Bruce M. Owen (born October 13, 1943, in Worcester, Massachusetts) is an economist and author. Owen is the Morris M. Doyle Professor in Public Policy, Emeritus, in the School of Humanities and Sciences at Stanford University, and the Gordon Cain Senior Fellow, Emeritus, in Stanford's Institute for Economic Policy Research.

== Early life and education ==
Owen graduated with a BA from Williams College in 1965, where he was a merit scholar, and subsequently earned his PhD in Economics from Stanford University in 1970. At Stanford, Owen was a Woodrow Wilson fellow, National Defense Education Act Title IV fellow, and Brookings Institution Economic Policy fellow.

== Career ==
Owen acted as chief economist in the White House Office of Telecommunications Policy in 1971 before returning to Stanford University in 1973 to serve as assistant professor of economics. From 1974 to 1975, Owen was a Hoover Institution national fellow.

In 1978, Owen moved to Chapel Hill, North Carolina, where he briefly taught at Duke University as associate professor of business and law. During this time, Owen was an Aspen Institute for Humanistic Studies fellow and chairman of the task force on the future of the United States Postal Service.

In 1979, Owen became chief economist of the Antitrust Division of the United States Department of Justice, where he played a key role in the ultimate deregulation of AT&T. During the landmark trial of the breakup of AT&T (American Telephone & Telegraph), Owen testified as the Chief Economist of the US Justice Department. He presented compelling economic analysis that AT&T was in violation of the Sherman Antitrust Act. The outcome of the trial was that AT&T was indeed a monopoly and Judge Greene ordered that AT&T therefore must allow competitors into the communication industry. From that point on, the prices of telecommunications fell, not only for governments and businesses, but for the average telephone user around the world.
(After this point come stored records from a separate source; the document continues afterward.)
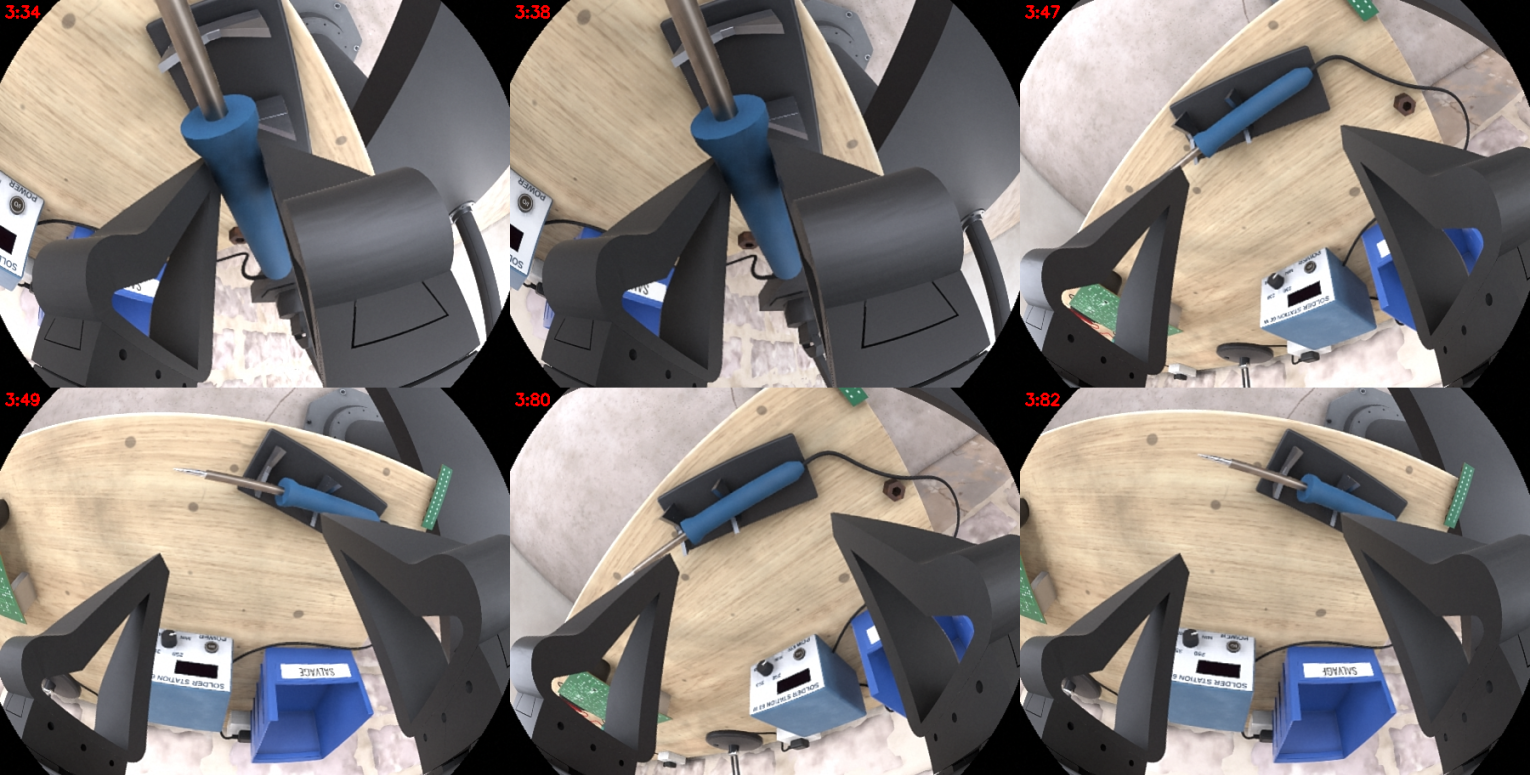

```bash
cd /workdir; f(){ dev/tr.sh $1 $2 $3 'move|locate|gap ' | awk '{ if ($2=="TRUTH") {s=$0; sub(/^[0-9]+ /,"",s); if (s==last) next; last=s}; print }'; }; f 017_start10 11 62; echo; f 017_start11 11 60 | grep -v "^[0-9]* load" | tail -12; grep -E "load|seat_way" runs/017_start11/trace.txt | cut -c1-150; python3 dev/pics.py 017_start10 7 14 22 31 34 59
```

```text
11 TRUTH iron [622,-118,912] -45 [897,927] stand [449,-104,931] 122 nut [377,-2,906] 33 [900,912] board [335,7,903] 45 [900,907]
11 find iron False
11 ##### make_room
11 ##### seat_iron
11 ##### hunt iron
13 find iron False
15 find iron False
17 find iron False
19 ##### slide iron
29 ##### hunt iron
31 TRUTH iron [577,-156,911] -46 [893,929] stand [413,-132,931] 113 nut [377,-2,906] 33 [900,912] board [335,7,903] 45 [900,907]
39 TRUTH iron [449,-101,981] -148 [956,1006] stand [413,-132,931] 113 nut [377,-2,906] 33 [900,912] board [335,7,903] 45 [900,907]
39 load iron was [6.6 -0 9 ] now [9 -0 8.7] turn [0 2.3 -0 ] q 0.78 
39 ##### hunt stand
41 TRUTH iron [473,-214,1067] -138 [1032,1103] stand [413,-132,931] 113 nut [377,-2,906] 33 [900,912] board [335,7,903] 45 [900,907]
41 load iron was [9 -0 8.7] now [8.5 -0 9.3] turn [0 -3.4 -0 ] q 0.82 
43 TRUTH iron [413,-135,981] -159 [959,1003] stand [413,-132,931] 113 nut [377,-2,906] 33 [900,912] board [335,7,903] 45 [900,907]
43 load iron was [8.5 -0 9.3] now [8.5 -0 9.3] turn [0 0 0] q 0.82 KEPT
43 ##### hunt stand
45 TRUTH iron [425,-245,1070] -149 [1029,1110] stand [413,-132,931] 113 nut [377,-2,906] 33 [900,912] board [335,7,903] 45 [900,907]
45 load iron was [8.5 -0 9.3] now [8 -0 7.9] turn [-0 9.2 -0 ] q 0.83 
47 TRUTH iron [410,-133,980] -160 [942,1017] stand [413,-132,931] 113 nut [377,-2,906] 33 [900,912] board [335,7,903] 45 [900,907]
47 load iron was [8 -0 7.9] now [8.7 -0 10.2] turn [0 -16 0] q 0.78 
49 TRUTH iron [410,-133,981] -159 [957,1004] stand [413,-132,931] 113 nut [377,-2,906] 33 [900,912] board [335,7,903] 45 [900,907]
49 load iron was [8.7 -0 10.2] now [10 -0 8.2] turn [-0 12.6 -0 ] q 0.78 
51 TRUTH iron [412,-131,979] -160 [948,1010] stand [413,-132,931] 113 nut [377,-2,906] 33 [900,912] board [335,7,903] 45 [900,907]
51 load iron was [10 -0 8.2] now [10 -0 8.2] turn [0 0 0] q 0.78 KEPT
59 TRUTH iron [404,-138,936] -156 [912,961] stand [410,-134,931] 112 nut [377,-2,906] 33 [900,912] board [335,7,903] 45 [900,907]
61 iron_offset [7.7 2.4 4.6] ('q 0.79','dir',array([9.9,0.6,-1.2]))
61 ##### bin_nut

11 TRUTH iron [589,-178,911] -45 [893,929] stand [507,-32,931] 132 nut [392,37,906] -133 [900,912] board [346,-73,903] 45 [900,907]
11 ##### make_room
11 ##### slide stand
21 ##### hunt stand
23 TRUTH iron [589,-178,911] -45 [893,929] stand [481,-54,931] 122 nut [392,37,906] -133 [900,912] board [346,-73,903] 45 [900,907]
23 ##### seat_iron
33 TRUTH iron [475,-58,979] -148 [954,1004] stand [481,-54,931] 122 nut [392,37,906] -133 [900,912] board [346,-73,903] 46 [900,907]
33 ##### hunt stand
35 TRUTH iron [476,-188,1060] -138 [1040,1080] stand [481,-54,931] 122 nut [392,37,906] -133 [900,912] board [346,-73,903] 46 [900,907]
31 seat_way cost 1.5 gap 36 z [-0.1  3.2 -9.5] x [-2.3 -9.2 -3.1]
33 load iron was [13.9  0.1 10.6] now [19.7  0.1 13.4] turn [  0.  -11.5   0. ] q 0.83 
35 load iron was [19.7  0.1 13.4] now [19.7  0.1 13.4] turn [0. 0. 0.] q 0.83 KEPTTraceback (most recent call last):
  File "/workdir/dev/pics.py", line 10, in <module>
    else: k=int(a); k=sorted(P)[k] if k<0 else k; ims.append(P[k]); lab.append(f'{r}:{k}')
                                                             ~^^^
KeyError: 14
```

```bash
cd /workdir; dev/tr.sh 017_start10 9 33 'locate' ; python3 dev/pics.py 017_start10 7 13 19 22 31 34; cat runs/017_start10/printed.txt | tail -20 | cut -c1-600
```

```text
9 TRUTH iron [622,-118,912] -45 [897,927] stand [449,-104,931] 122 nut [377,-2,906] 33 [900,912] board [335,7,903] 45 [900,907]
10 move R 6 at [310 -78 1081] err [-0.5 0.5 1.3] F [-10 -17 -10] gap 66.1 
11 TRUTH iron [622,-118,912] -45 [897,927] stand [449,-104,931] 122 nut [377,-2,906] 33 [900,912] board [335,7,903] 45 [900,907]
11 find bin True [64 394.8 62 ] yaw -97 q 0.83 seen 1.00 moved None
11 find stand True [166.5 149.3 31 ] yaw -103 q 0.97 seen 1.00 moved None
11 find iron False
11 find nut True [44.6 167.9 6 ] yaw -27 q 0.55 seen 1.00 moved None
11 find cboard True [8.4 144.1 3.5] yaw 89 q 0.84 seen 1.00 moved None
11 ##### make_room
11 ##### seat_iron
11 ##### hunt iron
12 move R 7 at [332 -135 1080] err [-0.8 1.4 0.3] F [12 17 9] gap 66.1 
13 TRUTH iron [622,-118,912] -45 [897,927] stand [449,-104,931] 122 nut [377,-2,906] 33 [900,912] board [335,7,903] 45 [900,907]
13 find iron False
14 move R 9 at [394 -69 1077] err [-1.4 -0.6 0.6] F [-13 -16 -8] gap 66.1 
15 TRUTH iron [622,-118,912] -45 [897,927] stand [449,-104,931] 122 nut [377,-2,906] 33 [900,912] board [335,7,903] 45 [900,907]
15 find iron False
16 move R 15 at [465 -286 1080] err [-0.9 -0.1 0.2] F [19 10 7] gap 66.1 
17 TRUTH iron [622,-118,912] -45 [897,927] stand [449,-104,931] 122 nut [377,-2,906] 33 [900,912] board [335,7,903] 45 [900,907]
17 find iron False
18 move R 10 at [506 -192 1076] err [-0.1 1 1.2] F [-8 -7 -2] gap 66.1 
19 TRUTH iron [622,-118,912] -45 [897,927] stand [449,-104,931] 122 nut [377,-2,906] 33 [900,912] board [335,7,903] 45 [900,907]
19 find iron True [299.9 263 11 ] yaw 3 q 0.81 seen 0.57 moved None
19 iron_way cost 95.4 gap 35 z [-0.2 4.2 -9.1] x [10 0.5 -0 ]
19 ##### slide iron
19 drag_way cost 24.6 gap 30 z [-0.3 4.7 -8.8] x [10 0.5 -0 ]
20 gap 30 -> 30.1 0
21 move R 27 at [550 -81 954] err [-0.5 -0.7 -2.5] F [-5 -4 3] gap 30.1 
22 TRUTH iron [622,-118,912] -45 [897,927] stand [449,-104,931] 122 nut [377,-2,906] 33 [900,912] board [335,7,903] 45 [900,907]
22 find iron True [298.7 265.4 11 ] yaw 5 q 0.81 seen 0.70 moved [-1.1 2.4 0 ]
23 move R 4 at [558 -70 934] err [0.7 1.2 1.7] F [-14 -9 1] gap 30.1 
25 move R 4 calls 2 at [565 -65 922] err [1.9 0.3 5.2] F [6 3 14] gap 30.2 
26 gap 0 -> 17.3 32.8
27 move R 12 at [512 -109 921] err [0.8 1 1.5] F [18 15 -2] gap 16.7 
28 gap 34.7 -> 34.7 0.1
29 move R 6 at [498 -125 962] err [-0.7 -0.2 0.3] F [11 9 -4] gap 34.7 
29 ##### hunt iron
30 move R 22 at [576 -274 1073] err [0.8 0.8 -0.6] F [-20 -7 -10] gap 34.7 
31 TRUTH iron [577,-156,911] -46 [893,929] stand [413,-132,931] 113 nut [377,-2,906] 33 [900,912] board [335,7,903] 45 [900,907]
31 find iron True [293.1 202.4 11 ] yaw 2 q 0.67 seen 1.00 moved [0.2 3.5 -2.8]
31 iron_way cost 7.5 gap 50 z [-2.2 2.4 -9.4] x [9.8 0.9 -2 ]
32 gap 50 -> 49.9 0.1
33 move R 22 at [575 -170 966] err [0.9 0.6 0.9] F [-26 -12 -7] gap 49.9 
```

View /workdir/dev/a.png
Owen entered the private sector with the 1981 co-founding of Economists Incorporated, a consulting firm. He served as president and chairman of the board of the company until his retirement in 2003. During this time, Owen also taught an undergraduate seminar on economic analysis of law at Stanford's Washington, D.C. campus from 1989 to 2002. Economists Incorporated is now a division of Secretariate.
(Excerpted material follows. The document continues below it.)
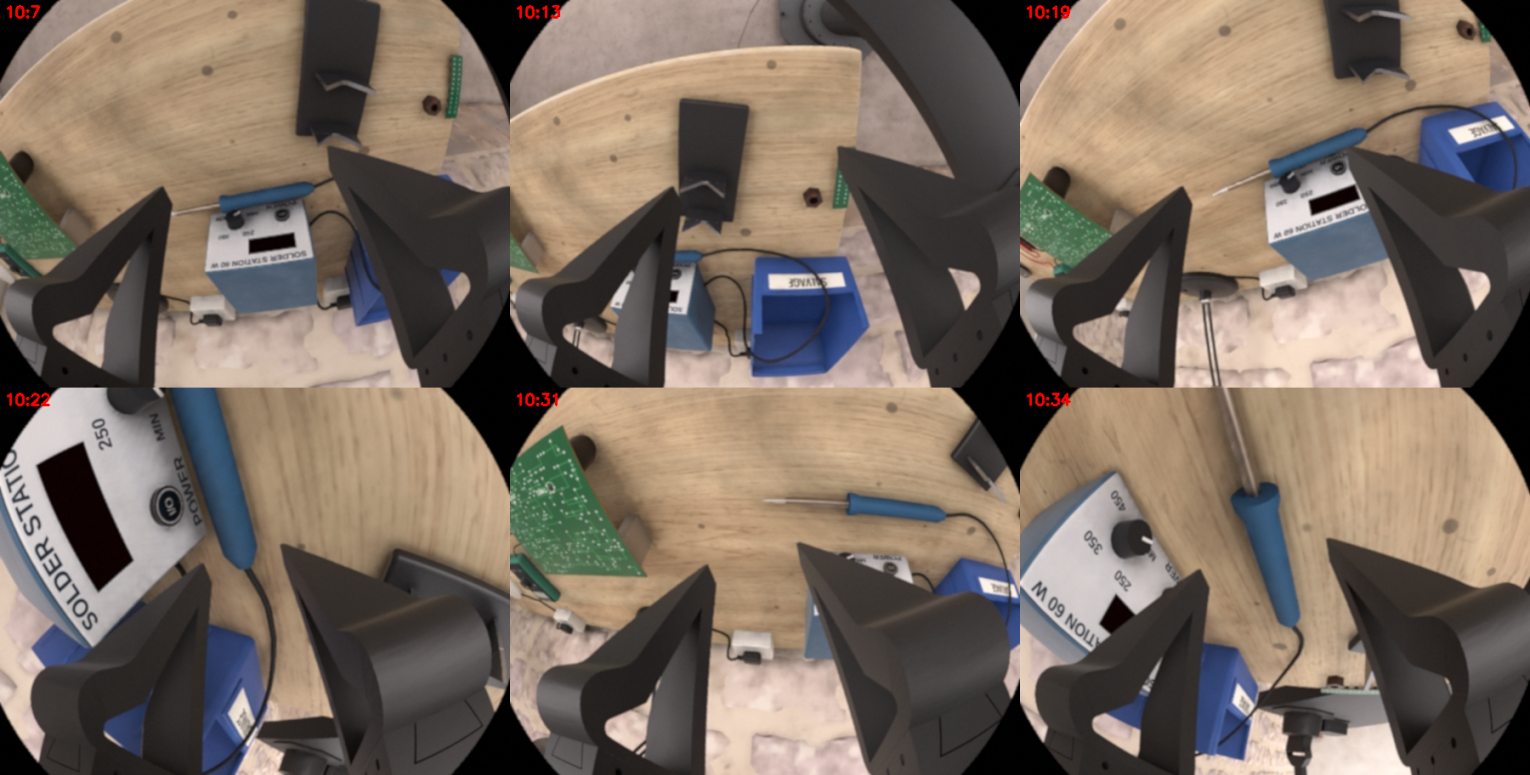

Owen served as the Gordon Cain Senior Fellow at the Stanford Institute for Economic Policy Research (SIEPR) from 2003 - 2015 and as the Morris M. Doyle Professor of Public Policy and Director of the Public Policy Program at Stanford from 2005 - 2015. He proposed and oversaw the addition of a Masters degree offering in the program.

Owen is a member of the American Economic Association, the Econometric Society, the American Law and Economics Association, an associate of the American Bar Association, and a consultant to the World Bank.

== Books ==
- Television Economics (1974)
- Economics and Freedom of Expression (1975)
- The Regulation Game (1978)
- The Political Economy of Deregulation (1983)
- Video Economics (1992)
- Electric Utility Mergers: Principles of Antitrust Analysis (1994)
- The Economics of a Disaster: The Exxon Valdez Oil Spill (1995)
- The Internet Challenge to Television (1999)
- Madison's Missing Branch: How Americans Can Reduce Their Pain From Political Corruption in Washington (Kindle) 2021

== Personal life ==
Owen is married to Josetta Owen and has two adult children, Bradford Kelly (born 1974), and Peter Brandon (born 1969).